Deciding Equations in the Time Warp Algebra
Sam van Gool, Adrien Guatto, George Metcalfe, Simon Santschi
TL;DR
This work establishes the decidability of the equational theory of the time warp algebra $\\mathbf W$, the involutive residuated lattice of join-preserving maps on $\\omega^+$. By introducing an elegant normal form using the predecessor operator $p$ and associating $\\mathbf W$ with an involutive residuated lattice via $f^\\star = f\\backslash p$, the authors reduce equation satisfaction to finite "diagrams" and a first-order satisfiability problem over $\\omega^+$. They further show the equational theory of $\\mathbf W$ coincides with that of a regular subalgebra $\\mathbf R$, enabling a practical decision procedure implemented in OCaml that leverages Z3. The results enable reliable reasoning about graded modalities in programming languages and suggest extensions to definable constants and relational semantics for these algebras.
Abstract
Join-preserving maps on the discrete time scale $ω^+$, referred to as time warps, have been proposed as graded modalities that can be used to quantify the growth of information in the course of program execution.

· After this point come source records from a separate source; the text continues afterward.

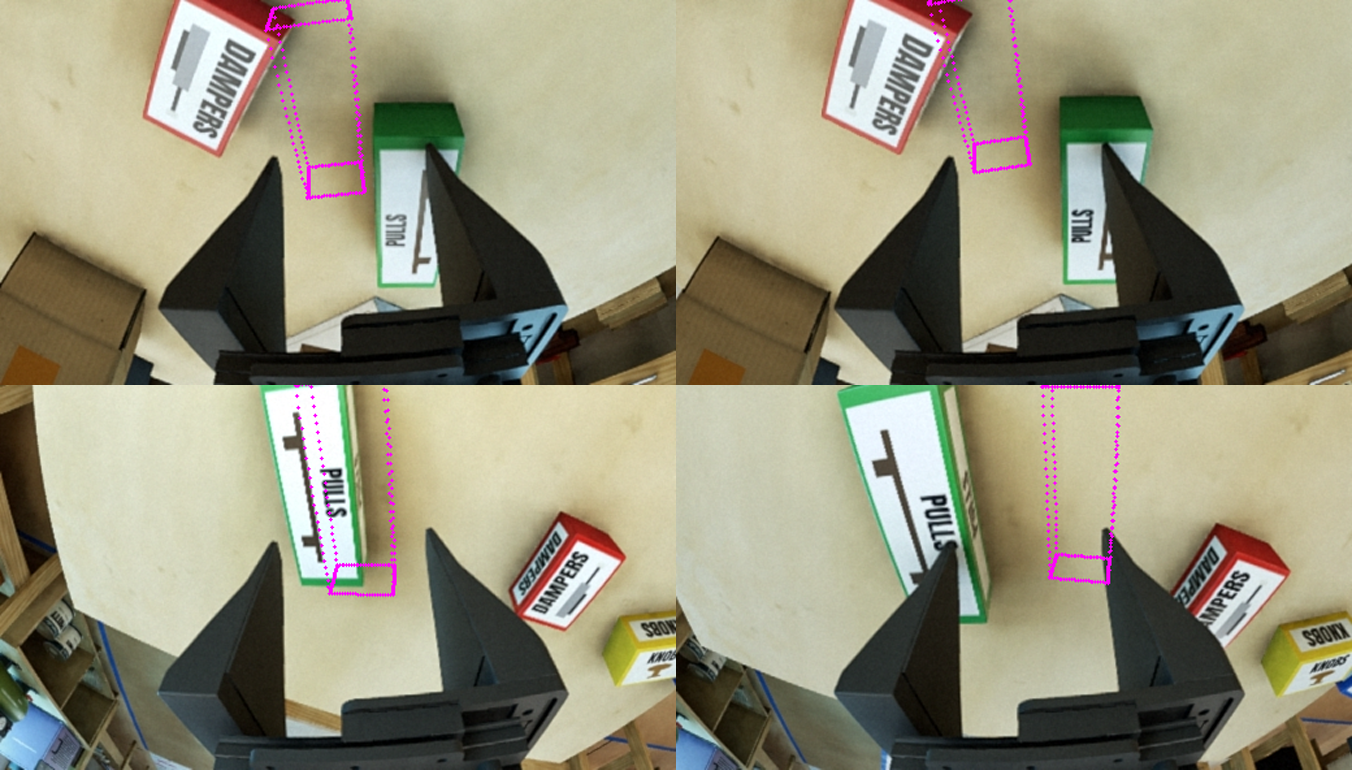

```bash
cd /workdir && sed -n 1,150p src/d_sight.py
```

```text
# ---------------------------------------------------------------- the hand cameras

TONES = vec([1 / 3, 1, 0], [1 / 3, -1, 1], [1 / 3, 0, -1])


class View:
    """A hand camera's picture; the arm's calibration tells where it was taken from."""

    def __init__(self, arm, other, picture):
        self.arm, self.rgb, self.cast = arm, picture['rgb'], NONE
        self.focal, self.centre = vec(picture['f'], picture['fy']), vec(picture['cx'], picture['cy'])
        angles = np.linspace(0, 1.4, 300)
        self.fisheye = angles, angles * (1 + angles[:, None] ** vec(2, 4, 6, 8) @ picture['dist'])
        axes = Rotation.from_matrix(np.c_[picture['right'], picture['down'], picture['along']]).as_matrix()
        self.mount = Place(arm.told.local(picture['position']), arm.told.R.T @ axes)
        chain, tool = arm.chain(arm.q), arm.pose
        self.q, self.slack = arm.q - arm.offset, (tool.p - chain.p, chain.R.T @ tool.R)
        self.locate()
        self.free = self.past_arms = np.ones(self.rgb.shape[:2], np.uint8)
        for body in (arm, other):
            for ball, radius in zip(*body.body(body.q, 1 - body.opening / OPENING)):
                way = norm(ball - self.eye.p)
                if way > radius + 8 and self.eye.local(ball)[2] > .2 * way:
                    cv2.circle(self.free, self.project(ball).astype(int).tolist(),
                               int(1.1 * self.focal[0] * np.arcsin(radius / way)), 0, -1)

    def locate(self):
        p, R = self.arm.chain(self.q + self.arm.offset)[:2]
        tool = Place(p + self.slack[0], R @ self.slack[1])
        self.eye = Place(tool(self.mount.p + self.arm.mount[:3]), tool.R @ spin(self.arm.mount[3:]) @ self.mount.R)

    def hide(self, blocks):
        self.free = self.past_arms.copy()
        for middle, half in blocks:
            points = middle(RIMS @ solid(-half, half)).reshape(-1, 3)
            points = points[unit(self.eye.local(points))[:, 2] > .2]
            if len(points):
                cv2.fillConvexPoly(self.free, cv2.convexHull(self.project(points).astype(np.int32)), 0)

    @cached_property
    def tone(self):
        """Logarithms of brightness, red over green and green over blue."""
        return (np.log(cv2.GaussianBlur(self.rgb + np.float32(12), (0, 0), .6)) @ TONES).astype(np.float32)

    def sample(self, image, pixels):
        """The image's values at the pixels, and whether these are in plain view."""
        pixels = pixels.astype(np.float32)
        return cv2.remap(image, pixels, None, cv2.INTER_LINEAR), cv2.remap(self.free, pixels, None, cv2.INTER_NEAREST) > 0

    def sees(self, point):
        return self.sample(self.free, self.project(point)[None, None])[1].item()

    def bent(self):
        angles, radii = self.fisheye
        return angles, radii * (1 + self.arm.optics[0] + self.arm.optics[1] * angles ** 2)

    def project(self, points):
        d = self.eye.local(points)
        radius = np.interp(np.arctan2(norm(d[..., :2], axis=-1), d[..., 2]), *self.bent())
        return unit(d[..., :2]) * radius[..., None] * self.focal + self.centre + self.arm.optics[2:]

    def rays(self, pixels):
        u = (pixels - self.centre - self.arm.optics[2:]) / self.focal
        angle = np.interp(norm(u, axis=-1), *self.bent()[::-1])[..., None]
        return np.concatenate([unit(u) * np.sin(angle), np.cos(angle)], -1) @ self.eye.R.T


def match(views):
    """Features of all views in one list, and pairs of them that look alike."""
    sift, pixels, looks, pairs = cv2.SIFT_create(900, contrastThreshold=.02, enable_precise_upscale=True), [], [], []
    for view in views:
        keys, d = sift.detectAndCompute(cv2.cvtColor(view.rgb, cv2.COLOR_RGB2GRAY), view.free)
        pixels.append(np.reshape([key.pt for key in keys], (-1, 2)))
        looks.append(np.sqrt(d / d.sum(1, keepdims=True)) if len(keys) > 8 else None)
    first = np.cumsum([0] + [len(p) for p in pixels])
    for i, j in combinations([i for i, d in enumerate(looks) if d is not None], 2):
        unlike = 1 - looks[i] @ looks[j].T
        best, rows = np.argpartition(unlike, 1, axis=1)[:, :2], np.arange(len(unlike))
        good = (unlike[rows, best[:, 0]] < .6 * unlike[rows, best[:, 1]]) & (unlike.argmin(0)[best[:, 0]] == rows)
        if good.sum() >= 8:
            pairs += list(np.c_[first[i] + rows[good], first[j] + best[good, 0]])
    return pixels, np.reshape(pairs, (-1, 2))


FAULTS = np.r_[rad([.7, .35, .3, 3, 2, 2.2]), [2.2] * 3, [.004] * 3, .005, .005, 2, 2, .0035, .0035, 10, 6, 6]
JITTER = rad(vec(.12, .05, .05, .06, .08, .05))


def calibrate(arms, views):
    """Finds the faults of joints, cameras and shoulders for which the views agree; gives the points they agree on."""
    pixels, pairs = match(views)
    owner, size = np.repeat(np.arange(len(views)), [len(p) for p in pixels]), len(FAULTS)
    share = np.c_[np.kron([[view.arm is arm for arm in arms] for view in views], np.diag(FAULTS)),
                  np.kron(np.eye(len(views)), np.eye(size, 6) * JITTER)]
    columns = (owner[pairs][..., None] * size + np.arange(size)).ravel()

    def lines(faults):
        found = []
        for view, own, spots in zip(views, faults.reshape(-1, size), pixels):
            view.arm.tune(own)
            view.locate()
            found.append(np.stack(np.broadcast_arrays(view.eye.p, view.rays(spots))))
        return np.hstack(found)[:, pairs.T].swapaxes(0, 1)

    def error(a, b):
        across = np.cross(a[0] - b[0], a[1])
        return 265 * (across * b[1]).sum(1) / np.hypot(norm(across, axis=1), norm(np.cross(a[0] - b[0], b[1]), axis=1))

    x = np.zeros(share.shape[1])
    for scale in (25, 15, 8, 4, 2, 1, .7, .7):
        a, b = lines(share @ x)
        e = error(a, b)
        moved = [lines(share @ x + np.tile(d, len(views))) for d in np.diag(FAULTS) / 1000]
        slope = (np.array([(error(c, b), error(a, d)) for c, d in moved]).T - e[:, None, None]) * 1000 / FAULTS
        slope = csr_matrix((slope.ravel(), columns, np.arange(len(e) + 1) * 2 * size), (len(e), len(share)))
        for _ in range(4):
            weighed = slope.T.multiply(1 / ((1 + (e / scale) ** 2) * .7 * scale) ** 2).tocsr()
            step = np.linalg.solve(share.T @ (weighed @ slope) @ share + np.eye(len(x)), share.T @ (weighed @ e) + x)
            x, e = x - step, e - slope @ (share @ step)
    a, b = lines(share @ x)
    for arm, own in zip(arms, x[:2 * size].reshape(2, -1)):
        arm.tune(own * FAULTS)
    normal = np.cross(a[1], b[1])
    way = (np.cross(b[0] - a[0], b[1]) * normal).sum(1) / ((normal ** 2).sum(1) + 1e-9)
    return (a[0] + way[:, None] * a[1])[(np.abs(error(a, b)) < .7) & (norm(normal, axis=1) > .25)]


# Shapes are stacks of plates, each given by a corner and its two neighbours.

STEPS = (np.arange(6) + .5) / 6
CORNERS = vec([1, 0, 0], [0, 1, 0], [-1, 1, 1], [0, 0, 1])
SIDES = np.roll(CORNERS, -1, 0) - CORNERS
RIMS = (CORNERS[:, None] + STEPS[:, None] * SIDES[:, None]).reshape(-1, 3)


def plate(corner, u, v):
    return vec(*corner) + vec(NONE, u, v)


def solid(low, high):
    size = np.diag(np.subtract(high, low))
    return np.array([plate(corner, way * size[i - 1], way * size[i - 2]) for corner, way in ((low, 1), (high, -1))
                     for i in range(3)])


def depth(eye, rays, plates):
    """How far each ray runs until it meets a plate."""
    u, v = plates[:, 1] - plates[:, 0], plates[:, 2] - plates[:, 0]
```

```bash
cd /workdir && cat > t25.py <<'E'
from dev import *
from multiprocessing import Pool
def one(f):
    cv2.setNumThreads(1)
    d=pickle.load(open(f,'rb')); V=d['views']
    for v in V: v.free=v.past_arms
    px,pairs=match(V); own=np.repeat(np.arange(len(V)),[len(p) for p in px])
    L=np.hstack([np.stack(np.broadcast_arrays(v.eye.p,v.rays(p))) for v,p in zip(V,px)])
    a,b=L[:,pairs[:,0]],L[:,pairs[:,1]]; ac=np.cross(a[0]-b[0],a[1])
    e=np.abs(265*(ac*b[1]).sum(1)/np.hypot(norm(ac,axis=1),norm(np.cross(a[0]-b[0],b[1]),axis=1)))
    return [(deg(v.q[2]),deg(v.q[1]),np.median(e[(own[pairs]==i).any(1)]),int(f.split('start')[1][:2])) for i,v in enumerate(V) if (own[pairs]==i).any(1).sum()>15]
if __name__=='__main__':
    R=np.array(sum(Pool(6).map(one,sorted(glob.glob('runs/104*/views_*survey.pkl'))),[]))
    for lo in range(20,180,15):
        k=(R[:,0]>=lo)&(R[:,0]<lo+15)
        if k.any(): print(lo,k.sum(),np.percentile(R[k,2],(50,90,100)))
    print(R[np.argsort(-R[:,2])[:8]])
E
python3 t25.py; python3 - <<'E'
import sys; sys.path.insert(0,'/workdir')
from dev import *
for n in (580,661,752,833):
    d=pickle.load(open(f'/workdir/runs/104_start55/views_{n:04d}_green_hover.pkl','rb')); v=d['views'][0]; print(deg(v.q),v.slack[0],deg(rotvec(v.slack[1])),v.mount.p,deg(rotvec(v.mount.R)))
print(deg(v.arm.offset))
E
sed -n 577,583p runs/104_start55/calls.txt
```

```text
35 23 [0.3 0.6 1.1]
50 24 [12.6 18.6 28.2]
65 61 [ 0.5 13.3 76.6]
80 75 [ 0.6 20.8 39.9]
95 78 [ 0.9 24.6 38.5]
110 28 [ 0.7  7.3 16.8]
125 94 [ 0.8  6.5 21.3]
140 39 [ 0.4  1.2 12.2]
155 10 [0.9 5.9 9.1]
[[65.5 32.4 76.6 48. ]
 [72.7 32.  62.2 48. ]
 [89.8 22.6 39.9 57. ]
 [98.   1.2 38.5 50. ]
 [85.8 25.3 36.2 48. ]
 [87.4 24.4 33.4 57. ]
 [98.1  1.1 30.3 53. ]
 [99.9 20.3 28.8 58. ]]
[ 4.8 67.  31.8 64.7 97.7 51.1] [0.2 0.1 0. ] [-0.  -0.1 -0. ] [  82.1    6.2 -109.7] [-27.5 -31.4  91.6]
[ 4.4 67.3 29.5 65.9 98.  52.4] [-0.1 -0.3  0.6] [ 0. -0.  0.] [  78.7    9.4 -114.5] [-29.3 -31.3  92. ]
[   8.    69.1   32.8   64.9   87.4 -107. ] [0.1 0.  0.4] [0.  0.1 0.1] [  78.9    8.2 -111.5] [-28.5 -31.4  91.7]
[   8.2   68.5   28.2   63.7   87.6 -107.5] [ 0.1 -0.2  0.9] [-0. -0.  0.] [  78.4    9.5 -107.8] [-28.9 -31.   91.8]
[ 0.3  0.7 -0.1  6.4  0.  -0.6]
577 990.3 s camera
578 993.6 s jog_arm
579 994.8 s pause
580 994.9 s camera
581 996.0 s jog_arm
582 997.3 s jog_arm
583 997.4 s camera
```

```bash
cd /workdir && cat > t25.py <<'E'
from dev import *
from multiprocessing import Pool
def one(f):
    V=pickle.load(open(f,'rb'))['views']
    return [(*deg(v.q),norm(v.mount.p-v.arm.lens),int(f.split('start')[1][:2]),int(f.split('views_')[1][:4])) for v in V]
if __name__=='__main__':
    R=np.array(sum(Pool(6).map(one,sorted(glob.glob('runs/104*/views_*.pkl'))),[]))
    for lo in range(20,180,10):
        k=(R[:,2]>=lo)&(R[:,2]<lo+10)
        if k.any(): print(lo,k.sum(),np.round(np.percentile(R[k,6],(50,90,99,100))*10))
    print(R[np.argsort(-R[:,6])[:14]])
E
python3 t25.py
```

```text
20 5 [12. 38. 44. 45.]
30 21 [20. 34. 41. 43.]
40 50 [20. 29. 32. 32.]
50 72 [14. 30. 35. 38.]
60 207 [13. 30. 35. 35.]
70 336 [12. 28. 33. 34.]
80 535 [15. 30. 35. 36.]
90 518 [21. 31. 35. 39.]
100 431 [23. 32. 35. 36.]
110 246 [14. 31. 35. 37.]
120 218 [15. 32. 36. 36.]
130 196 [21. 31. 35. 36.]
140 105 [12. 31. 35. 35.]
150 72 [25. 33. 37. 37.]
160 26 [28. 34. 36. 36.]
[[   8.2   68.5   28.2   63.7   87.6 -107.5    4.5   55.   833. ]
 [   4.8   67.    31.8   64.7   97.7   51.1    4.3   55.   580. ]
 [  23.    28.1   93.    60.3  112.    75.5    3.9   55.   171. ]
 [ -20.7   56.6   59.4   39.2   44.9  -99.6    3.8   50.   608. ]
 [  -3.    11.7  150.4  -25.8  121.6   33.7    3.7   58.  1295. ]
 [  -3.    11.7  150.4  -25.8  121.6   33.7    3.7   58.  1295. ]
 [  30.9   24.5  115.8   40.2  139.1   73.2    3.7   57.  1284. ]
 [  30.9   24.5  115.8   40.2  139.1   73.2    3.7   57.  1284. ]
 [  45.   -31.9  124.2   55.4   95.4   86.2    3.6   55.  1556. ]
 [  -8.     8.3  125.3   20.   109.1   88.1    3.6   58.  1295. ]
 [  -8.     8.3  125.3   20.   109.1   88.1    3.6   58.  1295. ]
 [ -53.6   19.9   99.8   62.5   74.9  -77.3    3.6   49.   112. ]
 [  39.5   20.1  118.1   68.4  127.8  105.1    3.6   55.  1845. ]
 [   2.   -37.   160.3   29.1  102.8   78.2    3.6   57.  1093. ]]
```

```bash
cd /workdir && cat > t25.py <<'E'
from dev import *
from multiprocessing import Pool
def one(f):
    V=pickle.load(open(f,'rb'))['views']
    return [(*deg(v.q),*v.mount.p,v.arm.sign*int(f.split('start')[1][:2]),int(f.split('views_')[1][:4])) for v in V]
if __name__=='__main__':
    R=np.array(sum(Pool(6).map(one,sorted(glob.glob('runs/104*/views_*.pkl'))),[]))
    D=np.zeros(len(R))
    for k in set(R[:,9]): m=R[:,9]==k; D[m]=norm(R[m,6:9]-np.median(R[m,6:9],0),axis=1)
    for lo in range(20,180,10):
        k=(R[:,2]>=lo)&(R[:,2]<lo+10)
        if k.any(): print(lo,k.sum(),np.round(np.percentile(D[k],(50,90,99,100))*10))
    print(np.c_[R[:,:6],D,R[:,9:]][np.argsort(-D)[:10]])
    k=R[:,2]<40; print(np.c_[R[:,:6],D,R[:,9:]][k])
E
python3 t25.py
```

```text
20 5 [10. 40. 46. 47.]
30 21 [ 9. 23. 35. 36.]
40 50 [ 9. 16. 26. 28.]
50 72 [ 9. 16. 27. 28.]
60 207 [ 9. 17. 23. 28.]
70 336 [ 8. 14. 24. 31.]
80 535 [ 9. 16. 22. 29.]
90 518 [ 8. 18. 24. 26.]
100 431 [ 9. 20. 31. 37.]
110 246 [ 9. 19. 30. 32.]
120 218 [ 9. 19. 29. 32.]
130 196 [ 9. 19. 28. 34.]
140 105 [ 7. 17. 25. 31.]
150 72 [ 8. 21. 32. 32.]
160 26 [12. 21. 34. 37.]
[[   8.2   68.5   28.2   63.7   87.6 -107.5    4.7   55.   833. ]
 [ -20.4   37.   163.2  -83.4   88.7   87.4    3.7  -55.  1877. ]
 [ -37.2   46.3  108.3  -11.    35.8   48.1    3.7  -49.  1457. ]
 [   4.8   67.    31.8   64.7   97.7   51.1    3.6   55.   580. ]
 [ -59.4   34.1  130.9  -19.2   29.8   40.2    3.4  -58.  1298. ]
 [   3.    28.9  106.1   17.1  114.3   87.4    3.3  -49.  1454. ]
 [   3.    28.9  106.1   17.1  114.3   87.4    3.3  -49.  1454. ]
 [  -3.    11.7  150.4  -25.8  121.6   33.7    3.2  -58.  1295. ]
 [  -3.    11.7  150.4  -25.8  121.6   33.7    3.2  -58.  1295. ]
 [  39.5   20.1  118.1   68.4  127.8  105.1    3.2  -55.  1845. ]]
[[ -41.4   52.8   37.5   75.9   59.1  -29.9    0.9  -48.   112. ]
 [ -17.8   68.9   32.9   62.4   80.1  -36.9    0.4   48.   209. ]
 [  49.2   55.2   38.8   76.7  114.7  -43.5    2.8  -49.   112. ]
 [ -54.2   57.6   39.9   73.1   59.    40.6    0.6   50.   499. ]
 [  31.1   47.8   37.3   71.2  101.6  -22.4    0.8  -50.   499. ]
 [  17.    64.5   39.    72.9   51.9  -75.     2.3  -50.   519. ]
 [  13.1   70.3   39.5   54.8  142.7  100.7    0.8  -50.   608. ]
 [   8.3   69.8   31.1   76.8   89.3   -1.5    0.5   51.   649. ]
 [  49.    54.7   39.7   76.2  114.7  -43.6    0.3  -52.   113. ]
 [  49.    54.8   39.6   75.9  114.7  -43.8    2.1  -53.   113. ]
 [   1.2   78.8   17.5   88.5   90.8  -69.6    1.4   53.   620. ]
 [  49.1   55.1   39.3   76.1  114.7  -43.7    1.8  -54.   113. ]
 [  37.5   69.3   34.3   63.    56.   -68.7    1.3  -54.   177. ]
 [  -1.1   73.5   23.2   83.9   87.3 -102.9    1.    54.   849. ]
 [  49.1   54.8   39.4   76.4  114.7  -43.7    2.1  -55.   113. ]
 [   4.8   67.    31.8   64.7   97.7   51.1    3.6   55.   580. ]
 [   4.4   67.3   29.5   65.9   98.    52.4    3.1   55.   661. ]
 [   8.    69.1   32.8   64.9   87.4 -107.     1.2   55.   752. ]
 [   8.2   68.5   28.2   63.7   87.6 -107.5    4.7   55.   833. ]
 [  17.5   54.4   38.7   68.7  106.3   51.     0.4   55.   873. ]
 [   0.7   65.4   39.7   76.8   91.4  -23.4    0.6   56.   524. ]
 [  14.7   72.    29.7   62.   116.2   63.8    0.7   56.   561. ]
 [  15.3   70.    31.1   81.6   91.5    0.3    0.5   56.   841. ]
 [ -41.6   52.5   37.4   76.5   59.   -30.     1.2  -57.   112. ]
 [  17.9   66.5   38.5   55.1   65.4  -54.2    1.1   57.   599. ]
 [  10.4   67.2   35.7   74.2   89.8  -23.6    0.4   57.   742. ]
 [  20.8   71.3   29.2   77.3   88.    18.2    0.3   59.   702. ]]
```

The set of time warps forms a simple distributive involutive residuated lattice -- called the time warp algebra -- that is equipped with residual operations relevant to potential applications. In this paper, we show that although the time warp algebra generates a variety that lacks the finite model property, it nevertheless has a decidable equational theory. We also describe an implementation of a procedure for deciding equations in this algebra, written in the OCaml programming language, that makes use of the Z3 theorem prover.